Nel documentario, realizzato dal giornalista Martin Boudot, si ricorda che Bergoglio nel libro Il cielo e la terra, scritto dal futuro papa con il rabbino Abraham Skorka, a proposito di abusi sessuali commessi da preti dice: “Non è mai accaduto nella mia diocesi” (siamo a pagina 55 dell’edizione italiana, Mondadori), ma le testimonianze raccolte da Boudot vanno in senso contrario a questa affermazione.
Circa il caso Grassi, risulta che effettivamente nel 2010 la Conferenza episcopale argentina commissionò una contro-inchiesta tesa a screditare le vittime, accusate di “falsità, menzogne, inganno e invenzione”. Scopo del documento era ribaltare il giudizio del tribunale di primo grado, che aveva condannato il prete a quindici anni di carcere. “Una sottile pressione sui giudici” la definì uno dei giudici della commissione d’appello.

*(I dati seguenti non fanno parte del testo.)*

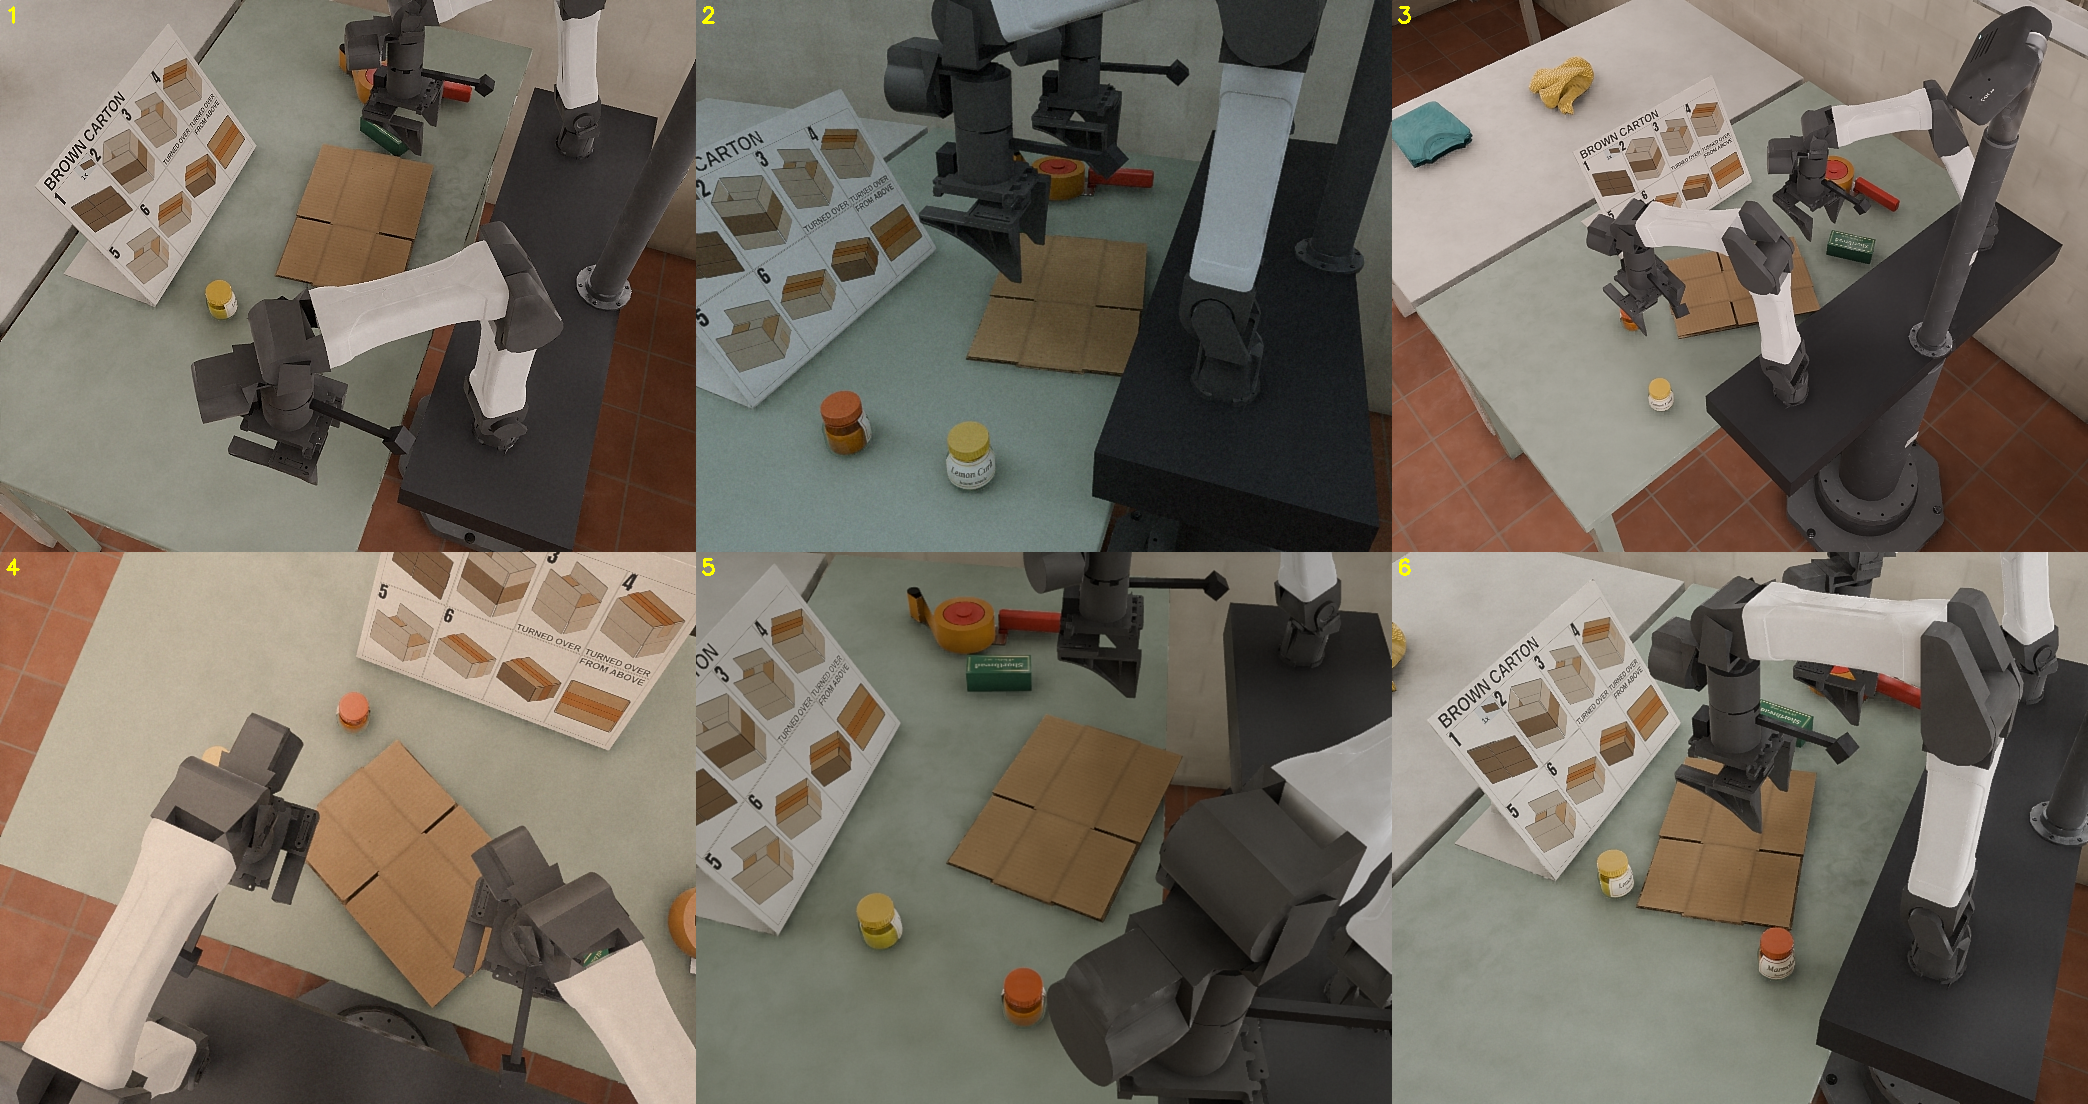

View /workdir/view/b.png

Avvicinato da Boudot, un giovane, una delle vittime di Grassi, ha raccontato della sua paura di ritorsioni. Ha detto di aver ricevuto minacce e che qualcuno è entrato in casa sua per rubare materiale relativo al processo: “Alla fine il tribunale mi ha inserito in un programma di protezione dei testimoni. Non dimenticherò mai quello che padre Grassi continuava a ripetere durante il processo: Bergoglio, diceva, non ha mai lasciato la mia mano”.
Boudot ha chiesto di poter intervistare il pontefice, ma gli è stato negato.